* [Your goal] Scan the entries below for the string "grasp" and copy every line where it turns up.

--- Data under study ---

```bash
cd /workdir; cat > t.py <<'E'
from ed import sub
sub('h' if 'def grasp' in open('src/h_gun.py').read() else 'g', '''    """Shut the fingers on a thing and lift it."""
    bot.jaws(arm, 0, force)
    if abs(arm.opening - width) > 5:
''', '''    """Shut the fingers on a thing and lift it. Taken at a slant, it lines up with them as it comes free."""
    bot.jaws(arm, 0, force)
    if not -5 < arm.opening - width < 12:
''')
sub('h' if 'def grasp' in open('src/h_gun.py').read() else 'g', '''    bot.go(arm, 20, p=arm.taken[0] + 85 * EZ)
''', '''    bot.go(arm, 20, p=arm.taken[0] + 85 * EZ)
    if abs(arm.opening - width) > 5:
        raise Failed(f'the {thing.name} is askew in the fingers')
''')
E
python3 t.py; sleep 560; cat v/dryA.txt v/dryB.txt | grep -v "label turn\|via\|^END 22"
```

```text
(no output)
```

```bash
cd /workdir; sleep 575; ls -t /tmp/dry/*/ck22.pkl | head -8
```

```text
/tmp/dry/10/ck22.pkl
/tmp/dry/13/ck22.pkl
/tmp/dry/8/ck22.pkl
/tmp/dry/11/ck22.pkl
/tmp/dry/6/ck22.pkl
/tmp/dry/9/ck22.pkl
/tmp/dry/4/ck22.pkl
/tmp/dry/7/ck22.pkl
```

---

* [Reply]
sub('h' if 'def grasp' in open('src/h_gun.py').read() else 'g', '''    """Shut the fingers on a thing and lift it."""
sub('h' if 'def grasp' in open('src/h_gun.py').read() else 'g', '''    bot.go(arm, 20, p=arm.taken[0] + 85 * EZ)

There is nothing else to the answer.